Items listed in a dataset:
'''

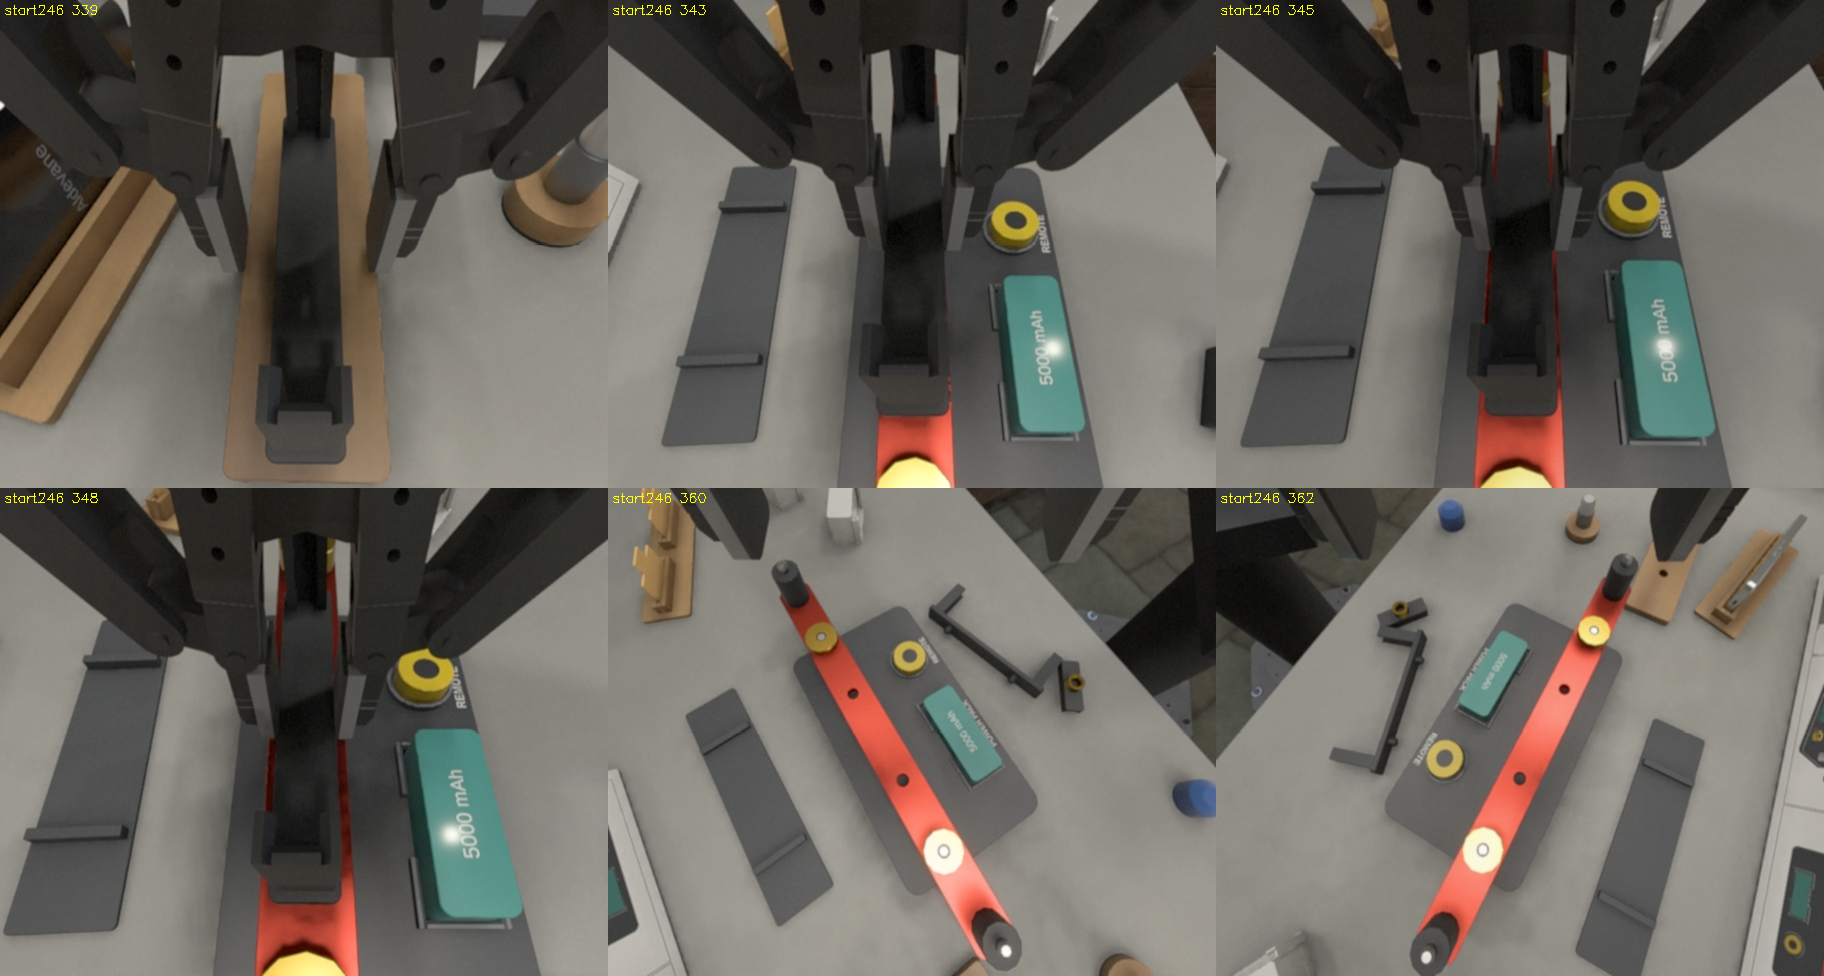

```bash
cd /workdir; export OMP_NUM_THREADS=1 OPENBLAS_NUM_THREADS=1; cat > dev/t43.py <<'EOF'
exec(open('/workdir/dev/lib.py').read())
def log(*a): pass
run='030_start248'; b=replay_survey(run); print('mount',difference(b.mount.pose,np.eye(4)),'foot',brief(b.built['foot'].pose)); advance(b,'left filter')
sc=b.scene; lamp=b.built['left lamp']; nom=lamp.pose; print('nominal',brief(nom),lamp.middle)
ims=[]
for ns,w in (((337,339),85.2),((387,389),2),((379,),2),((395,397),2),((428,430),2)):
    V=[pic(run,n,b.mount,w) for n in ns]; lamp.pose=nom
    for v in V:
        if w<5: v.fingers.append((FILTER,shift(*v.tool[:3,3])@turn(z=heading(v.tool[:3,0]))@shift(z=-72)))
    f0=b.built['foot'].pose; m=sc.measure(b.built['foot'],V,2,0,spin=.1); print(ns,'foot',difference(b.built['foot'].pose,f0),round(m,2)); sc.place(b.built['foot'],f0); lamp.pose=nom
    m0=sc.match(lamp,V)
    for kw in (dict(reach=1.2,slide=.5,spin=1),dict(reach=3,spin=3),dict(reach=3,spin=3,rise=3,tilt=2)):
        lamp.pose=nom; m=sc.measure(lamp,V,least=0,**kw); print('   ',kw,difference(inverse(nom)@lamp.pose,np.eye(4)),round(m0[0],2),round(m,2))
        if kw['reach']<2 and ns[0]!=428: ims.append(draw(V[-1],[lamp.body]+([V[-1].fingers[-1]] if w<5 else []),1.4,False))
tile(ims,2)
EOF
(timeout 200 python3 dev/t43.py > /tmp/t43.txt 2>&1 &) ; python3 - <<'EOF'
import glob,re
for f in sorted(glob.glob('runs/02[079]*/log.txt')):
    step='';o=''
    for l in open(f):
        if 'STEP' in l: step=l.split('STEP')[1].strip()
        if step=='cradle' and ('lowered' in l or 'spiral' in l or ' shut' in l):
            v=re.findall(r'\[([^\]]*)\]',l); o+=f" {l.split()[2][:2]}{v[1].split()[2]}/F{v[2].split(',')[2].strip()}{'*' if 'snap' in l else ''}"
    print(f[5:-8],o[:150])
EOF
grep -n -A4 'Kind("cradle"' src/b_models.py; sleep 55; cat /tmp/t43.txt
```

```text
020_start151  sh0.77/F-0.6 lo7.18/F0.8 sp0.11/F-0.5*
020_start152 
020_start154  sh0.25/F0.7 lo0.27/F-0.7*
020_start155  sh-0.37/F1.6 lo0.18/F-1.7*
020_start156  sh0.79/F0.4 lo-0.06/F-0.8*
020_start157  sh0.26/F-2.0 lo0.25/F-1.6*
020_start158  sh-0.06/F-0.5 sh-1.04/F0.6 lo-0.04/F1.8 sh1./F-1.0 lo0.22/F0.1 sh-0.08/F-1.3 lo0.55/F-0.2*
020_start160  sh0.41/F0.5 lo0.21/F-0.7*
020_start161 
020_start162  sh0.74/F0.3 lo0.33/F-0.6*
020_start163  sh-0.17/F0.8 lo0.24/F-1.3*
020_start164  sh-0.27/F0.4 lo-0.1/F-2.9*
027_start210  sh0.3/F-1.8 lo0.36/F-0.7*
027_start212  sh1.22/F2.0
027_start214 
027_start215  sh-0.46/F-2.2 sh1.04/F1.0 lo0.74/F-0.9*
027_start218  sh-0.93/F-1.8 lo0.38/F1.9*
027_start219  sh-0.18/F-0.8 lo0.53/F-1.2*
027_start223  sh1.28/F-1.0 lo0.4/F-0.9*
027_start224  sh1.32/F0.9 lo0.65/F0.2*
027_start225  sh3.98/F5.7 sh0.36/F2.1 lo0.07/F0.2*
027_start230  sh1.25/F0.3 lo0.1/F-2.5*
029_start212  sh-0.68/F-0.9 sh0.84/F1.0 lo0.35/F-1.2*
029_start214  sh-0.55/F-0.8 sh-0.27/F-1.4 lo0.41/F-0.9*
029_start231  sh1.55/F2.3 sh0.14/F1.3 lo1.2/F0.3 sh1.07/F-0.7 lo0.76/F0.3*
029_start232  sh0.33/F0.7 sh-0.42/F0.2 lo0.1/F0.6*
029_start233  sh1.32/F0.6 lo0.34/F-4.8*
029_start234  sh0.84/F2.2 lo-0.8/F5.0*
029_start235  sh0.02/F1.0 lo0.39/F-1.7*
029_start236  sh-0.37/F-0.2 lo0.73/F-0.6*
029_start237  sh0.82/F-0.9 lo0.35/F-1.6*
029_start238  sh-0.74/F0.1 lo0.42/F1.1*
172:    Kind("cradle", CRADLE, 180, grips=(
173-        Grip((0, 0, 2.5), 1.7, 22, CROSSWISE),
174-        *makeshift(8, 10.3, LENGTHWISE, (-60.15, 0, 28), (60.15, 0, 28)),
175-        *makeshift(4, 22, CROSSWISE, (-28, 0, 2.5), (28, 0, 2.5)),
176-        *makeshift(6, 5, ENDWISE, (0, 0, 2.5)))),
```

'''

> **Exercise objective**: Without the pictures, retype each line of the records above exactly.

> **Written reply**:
```bash
cd /workdir; export OMP_NUM_THREADS=1 OPENBLAS_NUM_THREADS=1; cat > dev/t43.py <<'EOF'
exec(open('/workdir/dev/lib.py').read())
def log(*a): pass
run='030_start248'; b=replay_survey(run); print('mount',difference(b.mount.pose,np.eye(4)),'foot',brief(b.built['foot'].pose)); advance(b,'left filter')
sc=b.scene; lamp=b.built['left lamp']; nom=lamp.pose; print('nominal',brief(nom),lamp.middle)
ims=[]
for ns,w in (((337,339),85.2),((387,389),2),((379,),2),((395,397),2),((428,430),2)):
    V=[pic(run,n,b.mount,w) for n in ns]; lamp.pose=nom
    for v in V:
        if w<5: v.fingers.append((FILTER,shift(*v.tool[:3,3])@turn(z=heading(v.tool[:3,0]))@shift(z=-72)))
    f0=b.built['foot'].pose; m=sc.measure(b.built['foot'],V,2,0,spin=.1); print(ns,'foot',difference(b.built['foot'].pose,f0),round(m,2)); sc.place(b.built['foot'],f0); lamp.pose=nom
    m0=sc.match(lamp,V)
    for kw in (dict(reach=1.2,slide=.5,spin=1),dict(reach=3,spin=3),dict(reach=3,spin=3,rise=3,tilt=2)):
        lamp.pose=nom; m=sc.measure(lamp,V,least=0,**kw); print('   ',kw,difference(inverse(nom)@lamp.pose,np.eye(4)),round(m0[0],2),round(m,2))
        if kw['reach']<2 and ns[0]!=428: ims.append(draw(V[-1],[lamp.body]+([V[-1].fingers[-1]] if w<5 else []),1.4,False))
tile(ims,2)
EOF
(timeout 200 python3 dev/t43.py > /tmp/t43.txt 2>&1 &) ; python3 - <<'EOF'
import glob,re
for f in sorted(glob.glob('runs/02[079]*/log.txt')):
    step='';o=''
    for l in open(f):
        if 'STEP' in l: step=l.split('STEP')[1].strip()
        if step=='cradle' and ('lowered' in l or 'spiral' in l or ' shut' in l):
            v=re.findall(r'\[([^\]]*)\]',l); o+=f" {l.split()[2][:2]}{v[1].split()[2]}/F{v[2].split(',')[2].strip()}{'*' if 'snap' in l else ''}"
    print(f[5:-8],o[:150])
EOF
grep -n -A4 'Kind("cradle"' src/b_models.py; sleep 55; cat /tmp/t43.txt
```

```text
020_start151  sh0.77/F-0.6 lo7.18/F0.8 sp0.11/F-0.5*
020_start152 
020_start154  sh0.25/F0.7 lo0.27/F-0.7*
020_start155  sh-0.37/F1.6 lo0.18/F-1.7*
020_start156  sh0.79/F0.4 lo-0.06/F-0.8*
020_start157  sh0.26/F-2.0 lo0.25/F-1.6*
020_start158  sh-0.06/F-0.5 sh-1.04/F0.6 lo-0.04/F1.8 sh1./F-1.0 lo0.22/F0.1 sh-0.08/F-1.3 lo0.55/F-0.2*
020_start160  sh0.41/F0.5 lo0.21/F-0.7*
020_start161 
020_start162  sh0.74/F0.3 lo0.33/F-0.6*
020_start163  sh-0.17/F0.8 lo0.24/F-1.3*
020_start164  sh-0.27/F0.4 lo-0.1/F-2.9*
027_start210  sh0.3/F-1.8 lo0.36/F-0.7*
027_start212  sh1.22/F2.0
027_start214 
027_start215  sh-0.46/F-2.2 sh1.04/F1.0 lo0.74/F-0.9*
027_start218  sh-0.93/F-1.8 lo0.38/F1.9*
027_start219  sh-0.18/F-0.8 lo0.53/F-1.2*
027_start223  sh1.28/F-1.0 lo0.4/F-0.9*
027_start224  sh1.32/F0.9 lo0.65/F0.2*
027_start225  sh3.98/F5.7 sh0.36/F2.1 lo0.07/F0.2*
027_start230  sh1.25/F0.3 lo0.1/F-2.5*
029_start212  sh-0.68/F-0.9 sh0.84/F1.0 lo0.35/F-1.2*
029_start214  sh-0.55/F-0.8 sh-0.27/F-1.4 lo0.41/F-0.9*
029_start231  sh1.55/F2.3 sh0.14/F1.3 lo1.2/F0.3 sh1.07/F-0.7 lo0.76/F0.3*
029_start232  sh0.33/F0.7 sh-0.42/F0.2 lo0.1/F0.6*
029_start233  sh1.32/F0.6 lo0.34/F-4.8*
029_start234  sh0.84/F2.2 lo-0.8/F5.0*
029_start235  sh0.02/F1.0 lo0.39/F-1.7*
029_start236  sh-0.37/F-0.2 lo0.73/F-0.6*
029_start237  sh0.82/F-0.9 lo0.35/F-1.6*
029_start238  sh-0.74/F0.1 lo0.42/F1.1*
172:    Kind("cradle", CRADLE, 180, grips=(
173-        Grip((0, 0, 2.5), 1.7, 22, CROSSWISE),
174-        *makeshift(8, 10.3, LENGTHWISE, (-60.15, 0, 28), (60.15, 0, 28)),
175-        *makeshift(4, 22, CROSSWISE, (-28, 0, 2.5), (28, 0, 2.5)),
176-        *makeshift(6, 5, ENDWISE, (0, 0, 2.5)))),
```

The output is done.